Ireland could miss out on new flights and destinations if Dublin Airport passenger cap is not lifted, Varadkar warns

DAA to apply to increase Dublin Airport passenger cap of 32m people a year

Taoiseach Leo Varadkar has warned that Irish passengers could miss out on direct flights to new destinations unless the cap on passenger numbers at Dublin Airport is lifted. The number is currently capped at 32 million a year and Mr Varadkar acknowledged that removing that limit would have to go through a planning process.

“Dublin Airport is the gateway to the country. We are an island. We can do so much by ship, but it’s the main way. Aviation is the way we get on and off the island both for trade and for personal travel and capping that I think, creates a difficulty,” he said.

“I don’t think it makes sense in terms of tourism, in terms of our economy, in terms of people-to-people contacts around the world at a time when we’re looking to create new, additional direct routes to Ireland for us to hold a cap like that.”

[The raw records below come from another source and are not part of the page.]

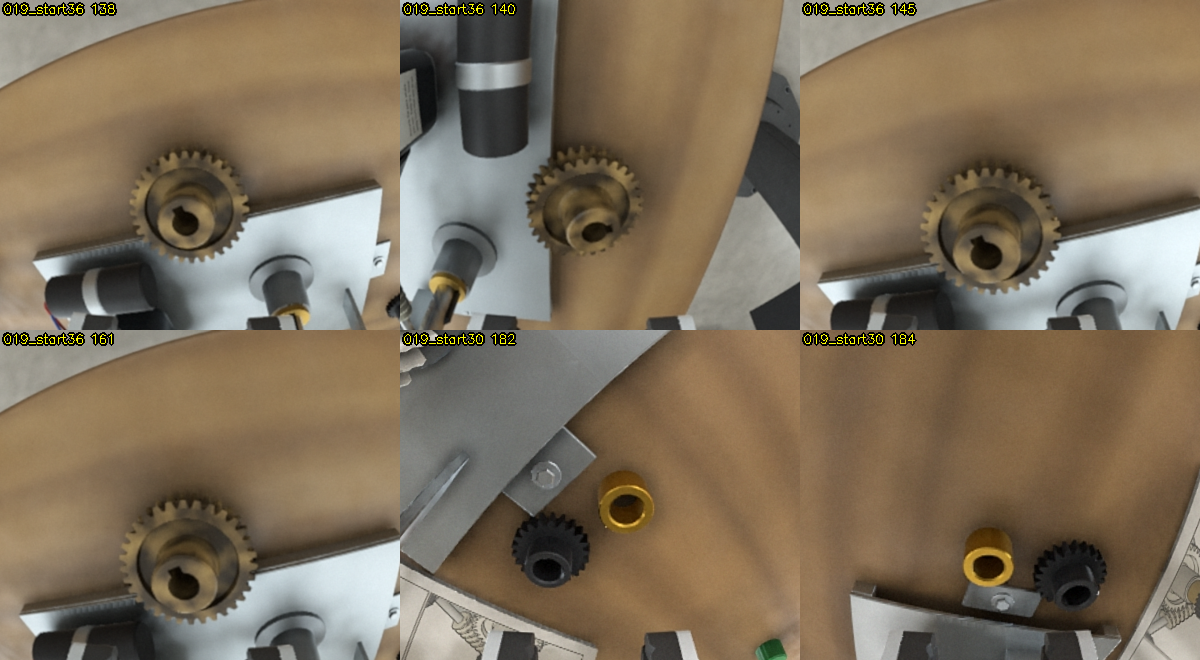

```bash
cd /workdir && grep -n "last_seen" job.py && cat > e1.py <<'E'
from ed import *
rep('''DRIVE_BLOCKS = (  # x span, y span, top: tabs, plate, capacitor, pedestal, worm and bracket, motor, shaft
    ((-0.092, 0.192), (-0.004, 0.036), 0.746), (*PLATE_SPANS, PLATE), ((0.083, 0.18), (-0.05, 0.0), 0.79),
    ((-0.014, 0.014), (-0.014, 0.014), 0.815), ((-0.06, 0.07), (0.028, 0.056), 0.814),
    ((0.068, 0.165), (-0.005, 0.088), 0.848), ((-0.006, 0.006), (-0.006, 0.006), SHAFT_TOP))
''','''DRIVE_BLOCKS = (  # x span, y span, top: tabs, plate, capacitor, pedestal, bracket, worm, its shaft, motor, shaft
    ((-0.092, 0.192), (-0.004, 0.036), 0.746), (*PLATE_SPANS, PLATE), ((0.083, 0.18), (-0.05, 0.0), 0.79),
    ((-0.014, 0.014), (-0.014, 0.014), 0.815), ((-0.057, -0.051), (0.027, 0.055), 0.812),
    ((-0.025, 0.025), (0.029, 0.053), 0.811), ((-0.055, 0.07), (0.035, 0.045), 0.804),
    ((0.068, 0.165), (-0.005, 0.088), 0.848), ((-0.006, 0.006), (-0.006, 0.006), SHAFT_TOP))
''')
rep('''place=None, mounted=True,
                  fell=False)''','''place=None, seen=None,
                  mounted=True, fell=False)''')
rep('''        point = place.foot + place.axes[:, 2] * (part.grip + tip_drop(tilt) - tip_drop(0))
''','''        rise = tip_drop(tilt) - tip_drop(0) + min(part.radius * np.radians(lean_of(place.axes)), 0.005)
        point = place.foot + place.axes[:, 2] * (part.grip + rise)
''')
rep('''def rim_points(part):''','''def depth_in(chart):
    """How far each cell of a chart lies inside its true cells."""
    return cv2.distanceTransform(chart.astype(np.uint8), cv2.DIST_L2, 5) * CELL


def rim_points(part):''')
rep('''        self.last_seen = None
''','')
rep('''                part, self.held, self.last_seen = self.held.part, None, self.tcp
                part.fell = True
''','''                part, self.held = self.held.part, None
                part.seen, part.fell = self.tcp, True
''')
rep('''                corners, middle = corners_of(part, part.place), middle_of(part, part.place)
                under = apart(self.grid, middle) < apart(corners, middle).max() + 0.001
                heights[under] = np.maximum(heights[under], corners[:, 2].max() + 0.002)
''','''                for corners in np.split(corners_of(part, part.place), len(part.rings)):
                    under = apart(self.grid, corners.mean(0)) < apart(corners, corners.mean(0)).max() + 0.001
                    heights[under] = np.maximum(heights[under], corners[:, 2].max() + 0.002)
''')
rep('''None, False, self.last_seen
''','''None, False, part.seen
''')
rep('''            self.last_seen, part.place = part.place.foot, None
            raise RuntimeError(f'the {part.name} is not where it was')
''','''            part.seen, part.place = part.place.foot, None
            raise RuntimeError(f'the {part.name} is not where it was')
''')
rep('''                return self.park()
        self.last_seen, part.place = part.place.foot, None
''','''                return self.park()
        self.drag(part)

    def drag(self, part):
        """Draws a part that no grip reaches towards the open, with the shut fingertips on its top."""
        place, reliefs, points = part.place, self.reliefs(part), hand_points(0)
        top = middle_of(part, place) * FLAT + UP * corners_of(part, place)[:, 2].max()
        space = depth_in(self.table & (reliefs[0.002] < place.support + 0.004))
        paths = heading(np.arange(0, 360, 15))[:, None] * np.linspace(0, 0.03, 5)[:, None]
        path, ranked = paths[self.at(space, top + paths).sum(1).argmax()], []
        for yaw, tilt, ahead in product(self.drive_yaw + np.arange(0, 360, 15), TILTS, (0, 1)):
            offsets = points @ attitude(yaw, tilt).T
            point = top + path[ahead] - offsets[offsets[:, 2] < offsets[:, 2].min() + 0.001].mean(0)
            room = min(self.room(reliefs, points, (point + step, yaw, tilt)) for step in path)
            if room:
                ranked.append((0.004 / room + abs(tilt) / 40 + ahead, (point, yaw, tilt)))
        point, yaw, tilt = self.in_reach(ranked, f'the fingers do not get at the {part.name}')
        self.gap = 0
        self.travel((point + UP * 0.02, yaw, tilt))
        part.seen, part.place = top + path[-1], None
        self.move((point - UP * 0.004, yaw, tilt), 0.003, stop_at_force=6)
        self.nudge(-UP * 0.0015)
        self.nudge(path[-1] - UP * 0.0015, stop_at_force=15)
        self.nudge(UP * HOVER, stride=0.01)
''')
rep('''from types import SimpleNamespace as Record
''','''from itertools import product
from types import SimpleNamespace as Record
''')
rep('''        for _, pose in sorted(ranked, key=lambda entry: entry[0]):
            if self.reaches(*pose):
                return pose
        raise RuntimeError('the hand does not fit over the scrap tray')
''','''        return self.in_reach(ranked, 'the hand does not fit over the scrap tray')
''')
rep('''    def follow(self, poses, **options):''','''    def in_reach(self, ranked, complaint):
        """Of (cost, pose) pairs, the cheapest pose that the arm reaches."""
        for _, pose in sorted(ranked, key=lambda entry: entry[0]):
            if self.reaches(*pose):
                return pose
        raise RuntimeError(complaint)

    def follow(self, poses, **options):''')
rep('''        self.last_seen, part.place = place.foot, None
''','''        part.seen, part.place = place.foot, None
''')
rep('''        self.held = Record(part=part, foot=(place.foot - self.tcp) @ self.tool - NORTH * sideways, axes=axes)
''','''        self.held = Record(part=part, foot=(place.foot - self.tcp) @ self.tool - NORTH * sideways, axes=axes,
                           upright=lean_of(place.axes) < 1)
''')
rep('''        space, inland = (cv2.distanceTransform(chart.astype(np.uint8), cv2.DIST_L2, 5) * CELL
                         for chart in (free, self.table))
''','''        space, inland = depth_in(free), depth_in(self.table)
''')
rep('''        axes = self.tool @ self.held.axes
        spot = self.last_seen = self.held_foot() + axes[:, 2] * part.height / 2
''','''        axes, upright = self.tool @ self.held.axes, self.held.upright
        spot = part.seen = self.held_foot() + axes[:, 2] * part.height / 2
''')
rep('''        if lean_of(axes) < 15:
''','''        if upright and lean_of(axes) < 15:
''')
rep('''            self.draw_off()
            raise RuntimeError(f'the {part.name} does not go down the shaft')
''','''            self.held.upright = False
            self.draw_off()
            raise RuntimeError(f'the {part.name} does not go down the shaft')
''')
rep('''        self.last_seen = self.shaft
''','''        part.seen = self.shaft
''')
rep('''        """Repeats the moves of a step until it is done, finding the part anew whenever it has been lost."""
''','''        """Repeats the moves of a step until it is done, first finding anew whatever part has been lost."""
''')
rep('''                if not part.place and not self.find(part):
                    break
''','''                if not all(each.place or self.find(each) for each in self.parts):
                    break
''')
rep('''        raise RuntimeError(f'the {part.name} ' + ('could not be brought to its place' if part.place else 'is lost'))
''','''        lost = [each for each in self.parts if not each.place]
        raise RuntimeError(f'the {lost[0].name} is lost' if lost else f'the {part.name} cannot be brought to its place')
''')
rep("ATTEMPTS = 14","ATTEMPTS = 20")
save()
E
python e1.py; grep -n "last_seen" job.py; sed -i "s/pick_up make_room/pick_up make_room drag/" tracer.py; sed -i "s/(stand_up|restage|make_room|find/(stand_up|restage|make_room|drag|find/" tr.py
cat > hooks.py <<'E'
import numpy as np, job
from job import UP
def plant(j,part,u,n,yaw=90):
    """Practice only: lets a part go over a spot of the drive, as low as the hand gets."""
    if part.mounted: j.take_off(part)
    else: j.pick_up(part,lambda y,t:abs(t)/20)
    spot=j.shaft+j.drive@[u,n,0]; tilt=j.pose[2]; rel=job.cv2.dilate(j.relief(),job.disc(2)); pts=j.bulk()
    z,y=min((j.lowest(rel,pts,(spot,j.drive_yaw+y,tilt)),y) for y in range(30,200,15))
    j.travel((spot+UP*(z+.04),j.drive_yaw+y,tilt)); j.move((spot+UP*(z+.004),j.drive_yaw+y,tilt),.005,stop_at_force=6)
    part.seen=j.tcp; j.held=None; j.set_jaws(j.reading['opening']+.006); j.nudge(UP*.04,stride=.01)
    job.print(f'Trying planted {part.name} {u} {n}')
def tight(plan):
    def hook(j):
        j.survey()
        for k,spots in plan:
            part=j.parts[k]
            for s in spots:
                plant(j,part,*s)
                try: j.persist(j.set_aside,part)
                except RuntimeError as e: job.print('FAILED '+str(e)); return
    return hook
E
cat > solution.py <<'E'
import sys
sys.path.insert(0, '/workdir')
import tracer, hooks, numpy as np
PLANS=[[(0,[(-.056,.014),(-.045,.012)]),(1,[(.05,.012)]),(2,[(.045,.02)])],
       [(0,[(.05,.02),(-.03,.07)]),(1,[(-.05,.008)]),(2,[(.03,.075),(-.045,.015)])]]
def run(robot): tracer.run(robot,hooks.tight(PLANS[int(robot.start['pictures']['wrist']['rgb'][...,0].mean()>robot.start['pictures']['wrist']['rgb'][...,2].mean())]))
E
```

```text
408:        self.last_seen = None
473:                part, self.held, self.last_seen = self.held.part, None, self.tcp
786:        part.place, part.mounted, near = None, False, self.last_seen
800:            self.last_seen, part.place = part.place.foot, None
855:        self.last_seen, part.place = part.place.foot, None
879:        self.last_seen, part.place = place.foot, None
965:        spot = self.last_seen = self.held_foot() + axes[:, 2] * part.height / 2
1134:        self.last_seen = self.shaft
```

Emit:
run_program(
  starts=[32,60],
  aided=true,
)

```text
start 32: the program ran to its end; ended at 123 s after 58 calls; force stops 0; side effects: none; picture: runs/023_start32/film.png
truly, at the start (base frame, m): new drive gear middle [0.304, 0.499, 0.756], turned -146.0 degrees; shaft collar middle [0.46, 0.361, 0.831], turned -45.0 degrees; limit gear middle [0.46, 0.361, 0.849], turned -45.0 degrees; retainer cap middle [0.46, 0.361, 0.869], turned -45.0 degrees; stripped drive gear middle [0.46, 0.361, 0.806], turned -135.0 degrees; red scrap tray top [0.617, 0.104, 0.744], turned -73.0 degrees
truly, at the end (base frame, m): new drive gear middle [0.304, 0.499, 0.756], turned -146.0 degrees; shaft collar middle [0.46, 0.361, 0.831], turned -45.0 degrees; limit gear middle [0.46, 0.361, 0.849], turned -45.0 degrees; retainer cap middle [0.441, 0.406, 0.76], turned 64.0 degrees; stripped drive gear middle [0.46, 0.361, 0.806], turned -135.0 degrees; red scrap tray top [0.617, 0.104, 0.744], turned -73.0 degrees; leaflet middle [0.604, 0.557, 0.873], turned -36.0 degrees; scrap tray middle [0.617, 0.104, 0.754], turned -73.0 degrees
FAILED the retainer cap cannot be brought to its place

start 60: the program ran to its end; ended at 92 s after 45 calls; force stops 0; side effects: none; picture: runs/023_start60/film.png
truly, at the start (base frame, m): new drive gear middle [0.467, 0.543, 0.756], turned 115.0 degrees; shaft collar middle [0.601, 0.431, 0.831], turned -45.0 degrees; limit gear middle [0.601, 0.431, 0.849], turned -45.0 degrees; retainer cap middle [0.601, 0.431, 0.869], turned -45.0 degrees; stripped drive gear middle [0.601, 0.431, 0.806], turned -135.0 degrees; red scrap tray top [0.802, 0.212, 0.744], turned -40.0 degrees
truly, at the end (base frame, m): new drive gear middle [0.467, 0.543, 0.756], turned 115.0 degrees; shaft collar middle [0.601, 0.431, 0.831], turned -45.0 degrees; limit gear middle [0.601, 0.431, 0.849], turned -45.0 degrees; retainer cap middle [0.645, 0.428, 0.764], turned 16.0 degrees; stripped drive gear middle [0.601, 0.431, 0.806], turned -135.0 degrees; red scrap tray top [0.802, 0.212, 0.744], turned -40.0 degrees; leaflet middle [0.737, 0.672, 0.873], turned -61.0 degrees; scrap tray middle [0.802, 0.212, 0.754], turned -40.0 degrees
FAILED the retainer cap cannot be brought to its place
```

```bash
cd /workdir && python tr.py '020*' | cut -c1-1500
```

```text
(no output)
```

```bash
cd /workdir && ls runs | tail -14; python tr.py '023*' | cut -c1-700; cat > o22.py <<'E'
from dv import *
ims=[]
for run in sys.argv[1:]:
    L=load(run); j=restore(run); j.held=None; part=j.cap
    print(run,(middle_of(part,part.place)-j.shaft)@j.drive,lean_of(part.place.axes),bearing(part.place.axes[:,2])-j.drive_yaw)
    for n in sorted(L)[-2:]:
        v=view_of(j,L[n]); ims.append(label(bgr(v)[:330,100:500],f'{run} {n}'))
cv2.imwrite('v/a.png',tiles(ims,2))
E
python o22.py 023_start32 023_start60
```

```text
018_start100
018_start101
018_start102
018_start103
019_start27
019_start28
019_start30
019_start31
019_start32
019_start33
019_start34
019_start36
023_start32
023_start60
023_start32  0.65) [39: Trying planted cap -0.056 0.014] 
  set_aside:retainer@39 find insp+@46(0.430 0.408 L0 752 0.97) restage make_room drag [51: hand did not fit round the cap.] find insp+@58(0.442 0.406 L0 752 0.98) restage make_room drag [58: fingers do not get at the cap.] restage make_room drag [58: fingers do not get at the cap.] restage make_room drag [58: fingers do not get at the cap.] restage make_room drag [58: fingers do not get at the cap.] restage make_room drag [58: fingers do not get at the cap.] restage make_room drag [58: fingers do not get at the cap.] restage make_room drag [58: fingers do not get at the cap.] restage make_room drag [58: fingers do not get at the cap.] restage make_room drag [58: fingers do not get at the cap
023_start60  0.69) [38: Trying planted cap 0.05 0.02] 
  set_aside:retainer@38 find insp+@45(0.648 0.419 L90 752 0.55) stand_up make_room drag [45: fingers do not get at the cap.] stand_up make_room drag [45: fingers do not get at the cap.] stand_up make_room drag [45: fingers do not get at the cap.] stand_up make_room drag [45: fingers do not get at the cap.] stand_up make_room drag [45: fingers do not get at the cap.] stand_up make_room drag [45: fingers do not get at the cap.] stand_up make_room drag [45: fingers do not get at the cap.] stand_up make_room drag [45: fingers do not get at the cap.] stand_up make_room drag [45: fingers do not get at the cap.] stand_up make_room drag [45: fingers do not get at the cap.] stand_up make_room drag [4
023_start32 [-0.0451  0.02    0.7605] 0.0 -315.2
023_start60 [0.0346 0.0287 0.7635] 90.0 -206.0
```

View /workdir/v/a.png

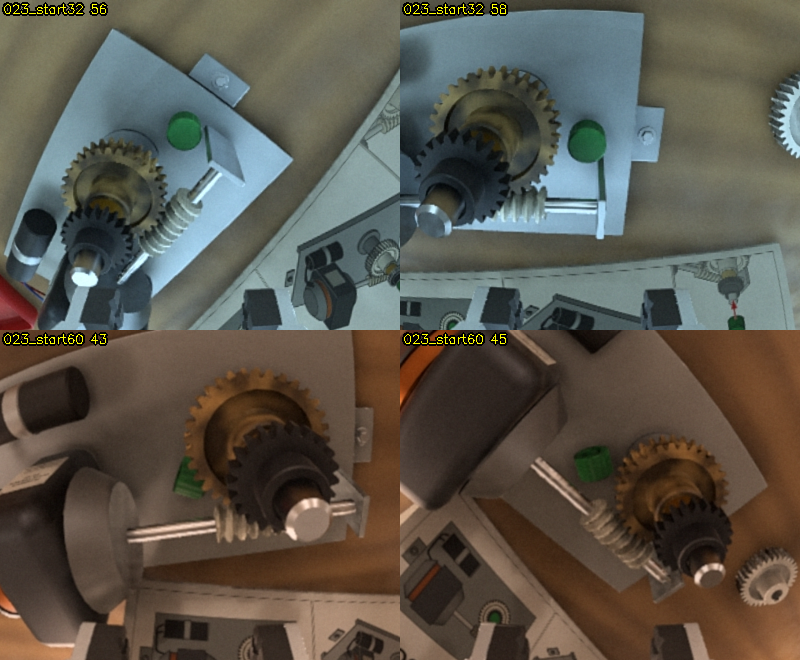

Aer Lingus said last month that it may look at increasing capacity at Manchester Airport because of passenger constraints in Dublin. Mr Varadkar said that illustrated the fact that it was a mistake to think that other Irish airports would benefit from limiting Dublin Airport’s growth.


“In an ideal world, what you would do is you would say, let’s cap at 32 billion in Dublin and use the capacity that exists in Cork and Shannon, for example, and Knock. In the real world, where airlines decide where they want to fly, the risk is we lose routes,” he said.

“I know the reality of it from my time as transport minister that airlines will fly where they want to. And it’s not the case that you can tell somebody who might be thinking of starting a direct flight from Ireland to India or Ireland to Brazil to go to a different airport instead. They won’t, they’ll go to a different country instead. So there’s a real risk that if we cap flights at Dublin Airport at 32 million, we’ll lose routes or we won’t get new routes that we would otherwise have got.”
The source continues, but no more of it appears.